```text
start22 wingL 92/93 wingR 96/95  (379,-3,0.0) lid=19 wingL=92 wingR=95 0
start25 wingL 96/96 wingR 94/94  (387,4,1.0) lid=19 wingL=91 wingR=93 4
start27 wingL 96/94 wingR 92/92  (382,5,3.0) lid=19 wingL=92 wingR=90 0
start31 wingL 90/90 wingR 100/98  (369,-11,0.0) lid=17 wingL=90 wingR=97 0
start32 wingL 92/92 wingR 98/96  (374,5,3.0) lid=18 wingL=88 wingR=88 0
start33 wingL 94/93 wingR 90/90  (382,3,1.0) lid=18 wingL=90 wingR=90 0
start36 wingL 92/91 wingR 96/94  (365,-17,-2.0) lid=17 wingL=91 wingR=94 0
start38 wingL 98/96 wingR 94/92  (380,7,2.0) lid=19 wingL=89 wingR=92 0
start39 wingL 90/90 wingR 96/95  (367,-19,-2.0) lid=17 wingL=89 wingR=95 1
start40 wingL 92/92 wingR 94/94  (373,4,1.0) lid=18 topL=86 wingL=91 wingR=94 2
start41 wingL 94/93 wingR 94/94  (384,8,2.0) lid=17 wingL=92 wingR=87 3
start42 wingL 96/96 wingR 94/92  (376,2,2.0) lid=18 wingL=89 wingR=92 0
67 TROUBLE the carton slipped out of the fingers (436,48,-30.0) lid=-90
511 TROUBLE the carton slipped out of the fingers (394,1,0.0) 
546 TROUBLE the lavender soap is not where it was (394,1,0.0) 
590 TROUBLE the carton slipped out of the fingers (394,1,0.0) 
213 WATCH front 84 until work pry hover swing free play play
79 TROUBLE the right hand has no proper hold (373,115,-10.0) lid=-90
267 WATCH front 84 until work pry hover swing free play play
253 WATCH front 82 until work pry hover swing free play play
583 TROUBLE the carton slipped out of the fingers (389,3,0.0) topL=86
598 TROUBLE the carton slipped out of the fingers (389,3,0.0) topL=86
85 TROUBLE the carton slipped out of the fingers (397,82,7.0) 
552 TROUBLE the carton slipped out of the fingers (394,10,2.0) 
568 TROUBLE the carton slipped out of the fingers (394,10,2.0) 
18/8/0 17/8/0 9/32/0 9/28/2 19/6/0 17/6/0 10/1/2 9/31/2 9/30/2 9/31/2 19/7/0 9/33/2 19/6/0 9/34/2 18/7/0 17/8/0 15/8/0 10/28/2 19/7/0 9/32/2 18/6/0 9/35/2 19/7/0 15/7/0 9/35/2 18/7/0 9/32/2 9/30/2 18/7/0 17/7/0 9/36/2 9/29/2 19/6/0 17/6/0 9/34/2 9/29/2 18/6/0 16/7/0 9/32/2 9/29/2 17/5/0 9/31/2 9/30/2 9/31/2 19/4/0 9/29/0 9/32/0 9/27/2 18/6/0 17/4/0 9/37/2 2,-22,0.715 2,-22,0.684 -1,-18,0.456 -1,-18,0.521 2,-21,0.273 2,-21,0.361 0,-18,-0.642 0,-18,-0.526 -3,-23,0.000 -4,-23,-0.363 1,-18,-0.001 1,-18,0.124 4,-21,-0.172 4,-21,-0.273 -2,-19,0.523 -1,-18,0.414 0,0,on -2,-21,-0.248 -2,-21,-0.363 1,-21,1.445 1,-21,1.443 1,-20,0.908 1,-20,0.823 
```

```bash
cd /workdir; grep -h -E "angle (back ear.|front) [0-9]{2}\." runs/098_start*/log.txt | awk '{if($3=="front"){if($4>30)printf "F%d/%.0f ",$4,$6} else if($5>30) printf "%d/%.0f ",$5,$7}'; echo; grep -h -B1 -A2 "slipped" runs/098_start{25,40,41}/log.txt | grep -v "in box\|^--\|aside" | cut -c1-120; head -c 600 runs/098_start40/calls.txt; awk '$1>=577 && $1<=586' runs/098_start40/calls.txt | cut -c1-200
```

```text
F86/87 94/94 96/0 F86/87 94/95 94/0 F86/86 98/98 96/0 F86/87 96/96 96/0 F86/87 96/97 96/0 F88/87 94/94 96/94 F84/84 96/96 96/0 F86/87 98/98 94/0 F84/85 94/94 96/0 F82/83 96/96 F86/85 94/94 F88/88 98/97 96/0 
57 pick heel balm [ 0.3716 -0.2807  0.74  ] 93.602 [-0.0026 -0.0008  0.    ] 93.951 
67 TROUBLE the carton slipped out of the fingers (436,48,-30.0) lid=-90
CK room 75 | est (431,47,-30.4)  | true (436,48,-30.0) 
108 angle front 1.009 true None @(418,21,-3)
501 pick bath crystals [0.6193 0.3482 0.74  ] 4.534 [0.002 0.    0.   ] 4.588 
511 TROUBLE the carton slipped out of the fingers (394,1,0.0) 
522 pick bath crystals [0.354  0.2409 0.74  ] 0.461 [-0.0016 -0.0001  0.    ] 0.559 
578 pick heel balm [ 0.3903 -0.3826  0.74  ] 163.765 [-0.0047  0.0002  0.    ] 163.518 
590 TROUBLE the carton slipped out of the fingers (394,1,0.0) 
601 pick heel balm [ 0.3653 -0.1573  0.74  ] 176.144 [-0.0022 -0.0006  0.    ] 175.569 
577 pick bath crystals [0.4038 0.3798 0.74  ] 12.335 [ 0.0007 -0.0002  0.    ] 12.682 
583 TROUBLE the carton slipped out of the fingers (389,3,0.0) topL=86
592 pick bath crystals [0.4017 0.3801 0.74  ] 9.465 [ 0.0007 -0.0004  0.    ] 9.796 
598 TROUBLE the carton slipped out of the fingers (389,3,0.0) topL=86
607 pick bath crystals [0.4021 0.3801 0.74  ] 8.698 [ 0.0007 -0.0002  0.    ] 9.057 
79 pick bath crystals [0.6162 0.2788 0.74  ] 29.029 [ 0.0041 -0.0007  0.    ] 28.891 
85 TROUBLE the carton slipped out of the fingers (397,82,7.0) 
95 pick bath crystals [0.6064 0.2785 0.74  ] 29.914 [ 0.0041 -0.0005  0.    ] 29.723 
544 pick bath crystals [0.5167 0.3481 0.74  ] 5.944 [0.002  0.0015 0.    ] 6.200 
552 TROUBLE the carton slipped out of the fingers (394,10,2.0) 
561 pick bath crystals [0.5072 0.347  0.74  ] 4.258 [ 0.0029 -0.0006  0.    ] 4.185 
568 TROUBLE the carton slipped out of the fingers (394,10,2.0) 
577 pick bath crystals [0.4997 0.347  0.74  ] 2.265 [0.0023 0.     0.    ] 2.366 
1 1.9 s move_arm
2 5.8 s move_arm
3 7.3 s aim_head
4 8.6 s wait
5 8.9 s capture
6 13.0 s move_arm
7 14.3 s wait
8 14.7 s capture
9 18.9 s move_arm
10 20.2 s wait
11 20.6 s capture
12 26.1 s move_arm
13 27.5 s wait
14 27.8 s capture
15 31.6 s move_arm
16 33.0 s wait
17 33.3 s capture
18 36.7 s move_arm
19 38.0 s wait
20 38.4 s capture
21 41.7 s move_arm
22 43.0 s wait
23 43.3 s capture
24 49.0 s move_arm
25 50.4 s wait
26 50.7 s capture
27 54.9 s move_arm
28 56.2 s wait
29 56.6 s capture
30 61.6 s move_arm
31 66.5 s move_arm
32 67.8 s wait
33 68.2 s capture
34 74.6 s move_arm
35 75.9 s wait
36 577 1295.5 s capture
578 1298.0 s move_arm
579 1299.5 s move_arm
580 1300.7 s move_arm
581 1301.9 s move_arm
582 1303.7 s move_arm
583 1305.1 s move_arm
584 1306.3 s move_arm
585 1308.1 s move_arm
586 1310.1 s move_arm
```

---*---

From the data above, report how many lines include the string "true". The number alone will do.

2